Richie - oss/acc @richiemcilroy

Jun 7, 2023 Officially sold Reflio

This is now the 4th SaaS I've exited.

Im not sure this guy needs YC at all. Would a cofounder just be a drag on his current success? If it's the wrong one I think it might.


Bootstrapping and selling four small SaaS products is awesome! It's also relatively unrelated to running a YC-type startup and certainly not a qualification that should have made them drop the rule that they don't usually fund solo founders.

It sounds to me like Richie just wants to keeping doing what he's done, which is great, but it's unsurprising that YC isn't interested in that. They don't want reliable small successes, they want occasional unicorns.


I would think the occasional unicorn would be more prevalent amongst a sea of small successes than just randomly, but not sure if anyone’s done the math in this


I actually doubt it. The strategy for building and releasing a successful screen recorder app or affiliate system (two of OP's businesses) is dramatically different from the strategy for launching a unicorn, starting with the problem you decide to solve.

When you're trying to launch a small success you pick a niche that is small enough that no one is competing there yet, then build for it while keeping your costs as low as possible. There's basically zero chance of that turning into a unicorn because you picked the wrong market and aren't investing enough money in it, but there's a relatively high chance that you'll get enough customers for a modest exit or lifestyle business.

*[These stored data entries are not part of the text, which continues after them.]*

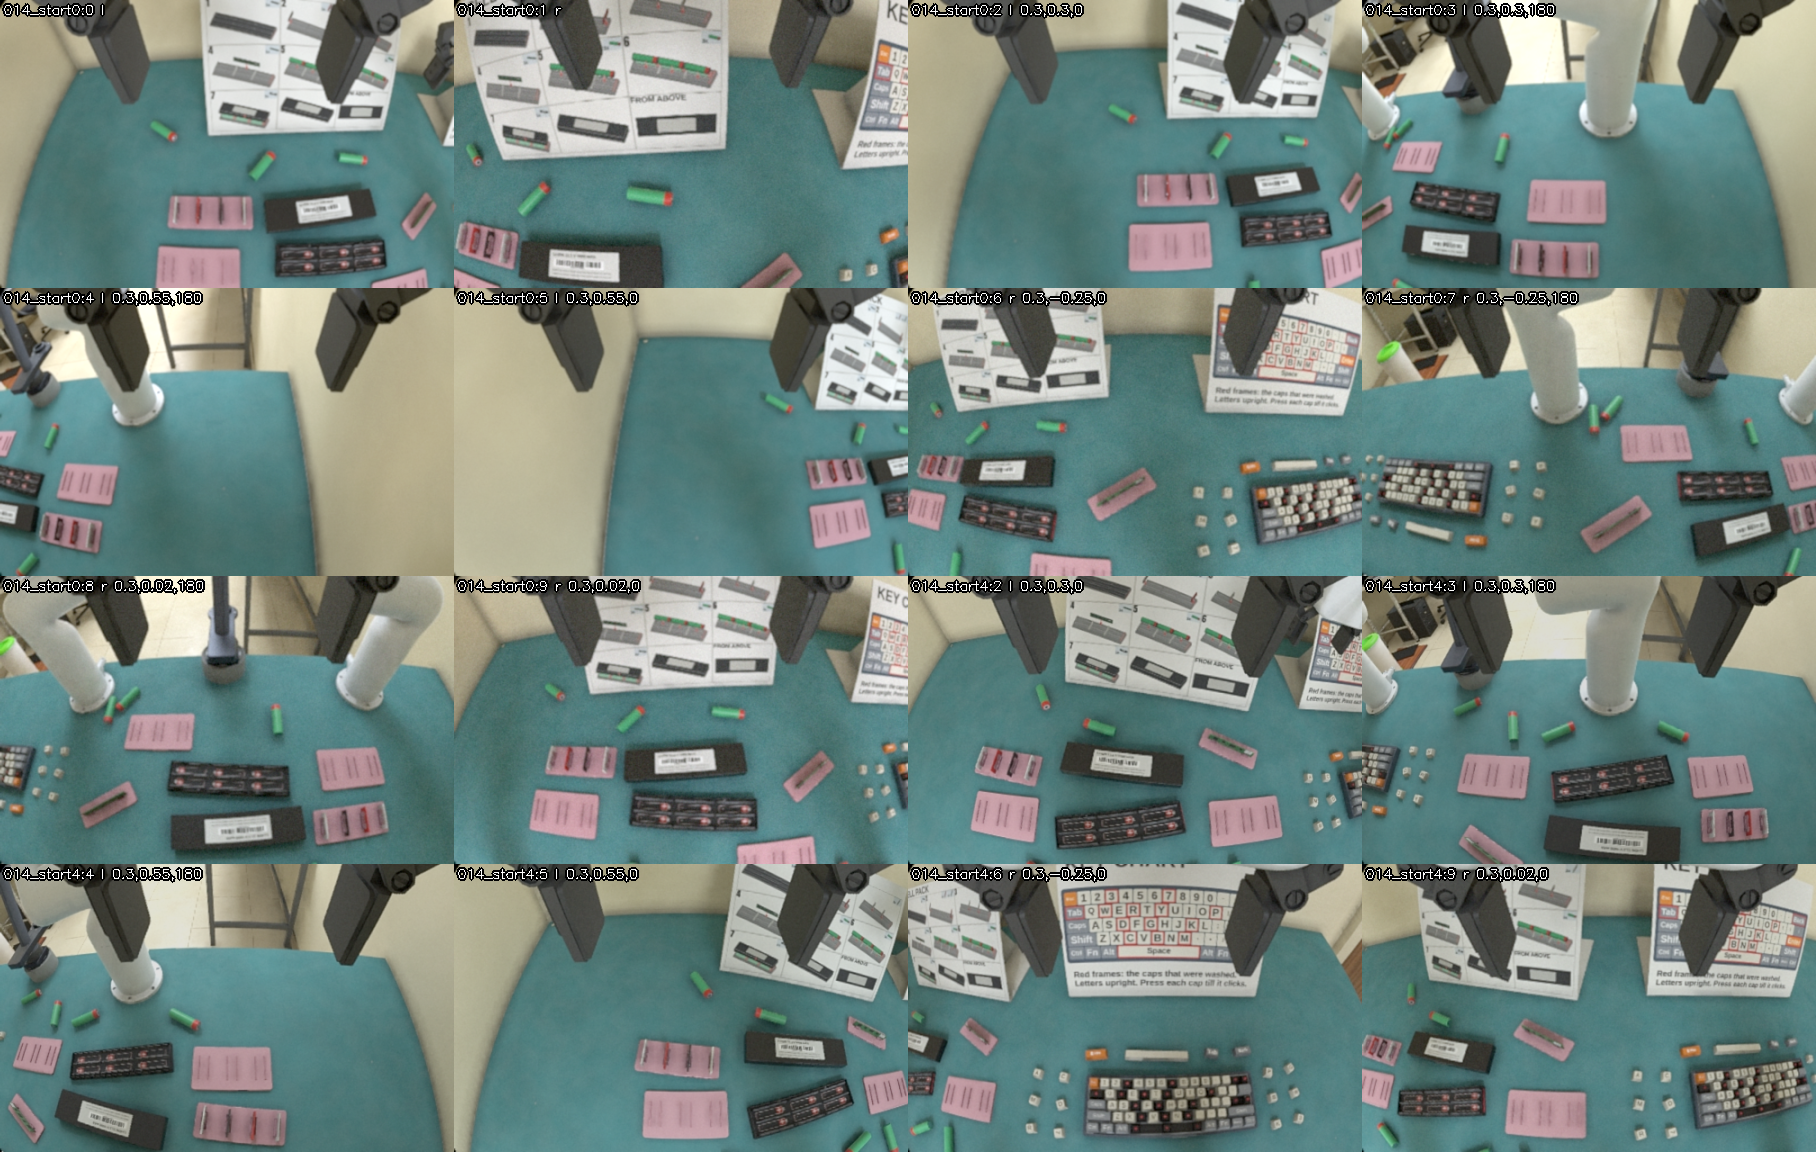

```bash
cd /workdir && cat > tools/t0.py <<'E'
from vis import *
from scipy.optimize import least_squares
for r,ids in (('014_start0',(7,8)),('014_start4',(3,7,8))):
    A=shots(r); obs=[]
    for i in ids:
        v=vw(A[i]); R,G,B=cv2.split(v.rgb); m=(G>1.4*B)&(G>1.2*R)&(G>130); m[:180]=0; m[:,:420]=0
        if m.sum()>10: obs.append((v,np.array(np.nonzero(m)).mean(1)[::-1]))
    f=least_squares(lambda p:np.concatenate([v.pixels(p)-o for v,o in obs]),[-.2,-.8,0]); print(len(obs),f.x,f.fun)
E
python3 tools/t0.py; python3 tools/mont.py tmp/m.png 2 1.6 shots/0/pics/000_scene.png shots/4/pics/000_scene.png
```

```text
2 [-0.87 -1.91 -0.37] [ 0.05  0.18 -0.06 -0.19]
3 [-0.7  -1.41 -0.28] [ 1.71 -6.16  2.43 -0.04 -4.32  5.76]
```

A startup with a chance at becoming a unicorn needs to pick a market that is big enough to support a unicorn, which are exactly the markets to avoid if you're trying to start a small success. Then you have to execute completely differently, spending tons of money long before profit materializes in the hope that you'll build something awesome before you run out. If you try to take it slowly and are in a good market you'll be passed up by someone who ran.


Au contraire, it is very related. Every big success looked modest initially.


The “perhaps intellectually” comment might be a clue that there’s a specific reason here behind the scenes. Or maybe not, who knows… Having gone through a lot of pitching, I think a lot of VCs really do like to see 2 founders, one technical and one business. They often don’t love having both roles in one, and the reasons can range from legitimate to cynical, but either way it’s their money to invest I guess.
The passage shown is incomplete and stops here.